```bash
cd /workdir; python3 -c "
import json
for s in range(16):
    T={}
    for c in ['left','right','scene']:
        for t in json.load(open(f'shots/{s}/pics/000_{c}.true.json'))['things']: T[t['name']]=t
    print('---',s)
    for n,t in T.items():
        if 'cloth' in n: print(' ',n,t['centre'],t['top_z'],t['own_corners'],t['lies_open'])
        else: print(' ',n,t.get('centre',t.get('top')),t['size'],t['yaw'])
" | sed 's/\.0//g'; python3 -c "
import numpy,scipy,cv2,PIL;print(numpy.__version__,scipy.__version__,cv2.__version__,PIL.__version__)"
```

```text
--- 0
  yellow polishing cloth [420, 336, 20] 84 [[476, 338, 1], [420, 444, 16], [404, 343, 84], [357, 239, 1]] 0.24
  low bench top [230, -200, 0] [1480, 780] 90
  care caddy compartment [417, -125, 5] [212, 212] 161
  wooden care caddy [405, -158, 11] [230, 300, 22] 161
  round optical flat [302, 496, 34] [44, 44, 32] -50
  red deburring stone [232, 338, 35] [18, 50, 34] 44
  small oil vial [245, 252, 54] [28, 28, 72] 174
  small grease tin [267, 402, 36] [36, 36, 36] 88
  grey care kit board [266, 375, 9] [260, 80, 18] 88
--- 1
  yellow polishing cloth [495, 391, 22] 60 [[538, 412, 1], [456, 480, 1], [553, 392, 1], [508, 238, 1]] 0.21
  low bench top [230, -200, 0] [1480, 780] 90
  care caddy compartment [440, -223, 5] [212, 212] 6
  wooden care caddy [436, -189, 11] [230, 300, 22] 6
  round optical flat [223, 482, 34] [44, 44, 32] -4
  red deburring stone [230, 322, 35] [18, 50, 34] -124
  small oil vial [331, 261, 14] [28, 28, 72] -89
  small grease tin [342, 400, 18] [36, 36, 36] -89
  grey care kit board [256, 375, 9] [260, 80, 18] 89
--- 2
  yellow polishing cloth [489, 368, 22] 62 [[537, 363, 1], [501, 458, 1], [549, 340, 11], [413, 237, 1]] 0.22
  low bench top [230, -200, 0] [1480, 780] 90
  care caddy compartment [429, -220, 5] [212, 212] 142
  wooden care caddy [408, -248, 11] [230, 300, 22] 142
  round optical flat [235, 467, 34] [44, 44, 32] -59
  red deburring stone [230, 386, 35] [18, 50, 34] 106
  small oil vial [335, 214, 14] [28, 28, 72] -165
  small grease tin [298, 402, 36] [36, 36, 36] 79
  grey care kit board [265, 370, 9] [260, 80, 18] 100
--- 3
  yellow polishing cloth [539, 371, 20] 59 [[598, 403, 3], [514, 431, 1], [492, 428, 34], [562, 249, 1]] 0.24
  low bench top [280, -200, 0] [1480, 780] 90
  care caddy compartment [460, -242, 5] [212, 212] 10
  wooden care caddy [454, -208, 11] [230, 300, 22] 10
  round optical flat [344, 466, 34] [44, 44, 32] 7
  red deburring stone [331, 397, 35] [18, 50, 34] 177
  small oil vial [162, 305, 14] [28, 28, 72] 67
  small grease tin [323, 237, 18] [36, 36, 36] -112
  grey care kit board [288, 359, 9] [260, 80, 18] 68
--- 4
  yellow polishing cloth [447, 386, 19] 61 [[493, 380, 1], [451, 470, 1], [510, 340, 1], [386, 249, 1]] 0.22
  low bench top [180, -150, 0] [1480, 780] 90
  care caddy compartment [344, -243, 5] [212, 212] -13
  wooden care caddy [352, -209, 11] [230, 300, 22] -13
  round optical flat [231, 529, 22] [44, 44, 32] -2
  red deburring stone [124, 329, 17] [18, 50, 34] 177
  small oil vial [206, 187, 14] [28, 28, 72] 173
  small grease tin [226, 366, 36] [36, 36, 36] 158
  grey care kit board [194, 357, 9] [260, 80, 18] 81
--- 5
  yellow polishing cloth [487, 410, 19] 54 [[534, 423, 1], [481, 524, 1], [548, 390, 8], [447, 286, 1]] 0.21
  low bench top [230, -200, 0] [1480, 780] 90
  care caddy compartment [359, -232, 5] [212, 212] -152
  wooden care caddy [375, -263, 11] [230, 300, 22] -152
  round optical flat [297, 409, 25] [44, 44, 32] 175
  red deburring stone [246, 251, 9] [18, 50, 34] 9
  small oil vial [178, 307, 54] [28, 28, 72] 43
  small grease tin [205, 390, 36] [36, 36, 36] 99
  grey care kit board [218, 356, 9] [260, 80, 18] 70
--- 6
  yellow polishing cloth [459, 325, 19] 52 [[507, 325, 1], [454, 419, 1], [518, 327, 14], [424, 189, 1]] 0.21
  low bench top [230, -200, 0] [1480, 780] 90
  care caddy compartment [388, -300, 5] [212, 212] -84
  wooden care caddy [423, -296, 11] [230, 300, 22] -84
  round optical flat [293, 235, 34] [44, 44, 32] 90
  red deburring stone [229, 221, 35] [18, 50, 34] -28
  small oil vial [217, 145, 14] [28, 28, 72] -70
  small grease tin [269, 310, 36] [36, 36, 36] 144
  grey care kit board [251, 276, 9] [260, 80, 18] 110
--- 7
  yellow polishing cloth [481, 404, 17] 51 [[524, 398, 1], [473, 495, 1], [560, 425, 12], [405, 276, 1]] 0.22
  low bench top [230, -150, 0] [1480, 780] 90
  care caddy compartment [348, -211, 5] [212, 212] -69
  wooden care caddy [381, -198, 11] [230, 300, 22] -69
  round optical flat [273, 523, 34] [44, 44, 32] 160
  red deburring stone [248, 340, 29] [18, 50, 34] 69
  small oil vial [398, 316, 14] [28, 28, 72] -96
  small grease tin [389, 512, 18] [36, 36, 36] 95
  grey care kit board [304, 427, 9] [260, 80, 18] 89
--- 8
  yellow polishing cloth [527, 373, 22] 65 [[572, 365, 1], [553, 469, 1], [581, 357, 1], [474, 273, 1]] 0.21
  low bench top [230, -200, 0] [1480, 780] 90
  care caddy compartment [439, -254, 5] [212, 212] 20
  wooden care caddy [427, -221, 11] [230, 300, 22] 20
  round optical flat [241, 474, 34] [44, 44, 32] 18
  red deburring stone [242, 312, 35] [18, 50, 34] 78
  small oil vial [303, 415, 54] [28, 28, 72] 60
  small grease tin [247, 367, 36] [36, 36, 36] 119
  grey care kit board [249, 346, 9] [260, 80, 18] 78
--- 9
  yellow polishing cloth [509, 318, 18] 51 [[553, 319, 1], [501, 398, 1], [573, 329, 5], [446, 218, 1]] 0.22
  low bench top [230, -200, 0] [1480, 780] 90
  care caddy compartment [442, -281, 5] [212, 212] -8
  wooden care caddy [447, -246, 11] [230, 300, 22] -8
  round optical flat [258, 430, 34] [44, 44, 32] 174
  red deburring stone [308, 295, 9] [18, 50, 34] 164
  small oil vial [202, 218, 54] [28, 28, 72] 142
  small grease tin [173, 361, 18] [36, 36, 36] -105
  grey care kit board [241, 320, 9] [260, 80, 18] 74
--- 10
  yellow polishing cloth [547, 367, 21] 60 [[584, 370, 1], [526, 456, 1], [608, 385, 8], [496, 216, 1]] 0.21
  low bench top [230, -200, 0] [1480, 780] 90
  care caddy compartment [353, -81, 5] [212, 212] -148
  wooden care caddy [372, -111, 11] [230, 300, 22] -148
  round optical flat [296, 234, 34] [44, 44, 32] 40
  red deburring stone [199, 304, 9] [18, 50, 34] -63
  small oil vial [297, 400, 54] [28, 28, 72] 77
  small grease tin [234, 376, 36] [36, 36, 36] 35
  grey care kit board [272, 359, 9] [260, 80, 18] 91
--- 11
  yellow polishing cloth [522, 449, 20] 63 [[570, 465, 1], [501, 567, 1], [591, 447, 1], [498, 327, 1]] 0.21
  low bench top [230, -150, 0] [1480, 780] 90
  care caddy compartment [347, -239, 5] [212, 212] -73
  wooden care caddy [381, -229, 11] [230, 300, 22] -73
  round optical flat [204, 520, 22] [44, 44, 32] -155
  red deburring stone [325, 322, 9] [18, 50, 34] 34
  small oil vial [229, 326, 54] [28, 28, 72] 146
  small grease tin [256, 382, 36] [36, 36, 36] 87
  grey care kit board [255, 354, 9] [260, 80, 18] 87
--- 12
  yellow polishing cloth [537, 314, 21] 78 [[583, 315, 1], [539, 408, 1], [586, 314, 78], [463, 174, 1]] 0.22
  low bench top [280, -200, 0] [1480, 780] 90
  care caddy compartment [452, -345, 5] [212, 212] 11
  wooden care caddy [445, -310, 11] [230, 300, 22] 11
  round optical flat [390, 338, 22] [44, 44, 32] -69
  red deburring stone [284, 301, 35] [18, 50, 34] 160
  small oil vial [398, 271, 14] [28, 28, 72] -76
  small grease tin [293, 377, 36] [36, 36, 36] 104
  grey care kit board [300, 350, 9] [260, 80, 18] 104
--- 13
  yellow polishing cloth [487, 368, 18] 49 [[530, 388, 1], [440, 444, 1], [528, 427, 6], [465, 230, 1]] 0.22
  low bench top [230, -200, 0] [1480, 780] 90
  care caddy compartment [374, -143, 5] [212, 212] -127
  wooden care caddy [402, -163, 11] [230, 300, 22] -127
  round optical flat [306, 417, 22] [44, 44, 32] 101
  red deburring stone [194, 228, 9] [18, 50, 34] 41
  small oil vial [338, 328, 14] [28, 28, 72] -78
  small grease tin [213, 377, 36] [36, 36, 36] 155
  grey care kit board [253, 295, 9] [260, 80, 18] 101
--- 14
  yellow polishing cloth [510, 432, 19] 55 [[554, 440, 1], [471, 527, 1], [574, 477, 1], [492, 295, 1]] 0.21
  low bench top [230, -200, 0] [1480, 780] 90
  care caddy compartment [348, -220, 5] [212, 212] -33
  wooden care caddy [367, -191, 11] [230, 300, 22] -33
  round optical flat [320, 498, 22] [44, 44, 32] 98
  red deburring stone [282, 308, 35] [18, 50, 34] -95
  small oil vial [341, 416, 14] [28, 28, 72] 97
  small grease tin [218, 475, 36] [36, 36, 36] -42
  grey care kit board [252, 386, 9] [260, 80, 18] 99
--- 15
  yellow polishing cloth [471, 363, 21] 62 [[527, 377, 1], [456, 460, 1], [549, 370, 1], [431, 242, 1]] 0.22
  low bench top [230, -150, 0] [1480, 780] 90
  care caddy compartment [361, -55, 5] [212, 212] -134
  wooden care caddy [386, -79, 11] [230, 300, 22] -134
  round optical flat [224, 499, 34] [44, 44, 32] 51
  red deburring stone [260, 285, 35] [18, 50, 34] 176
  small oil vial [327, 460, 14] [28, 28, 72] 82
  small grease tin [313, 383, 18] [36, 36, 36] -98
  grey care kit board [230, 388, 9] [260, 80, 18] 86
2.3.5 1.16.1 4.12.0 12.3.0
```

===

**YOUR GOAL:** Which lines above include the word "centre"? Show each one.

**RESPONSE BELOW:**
        if 'cloth' in n: print(' ',n,t['centre'],t['top_z'],t['own_corners'],t['lies_open'])
        else: print(' ',n,t.get('centre',t.get('top')),t['size'],t['yaw'])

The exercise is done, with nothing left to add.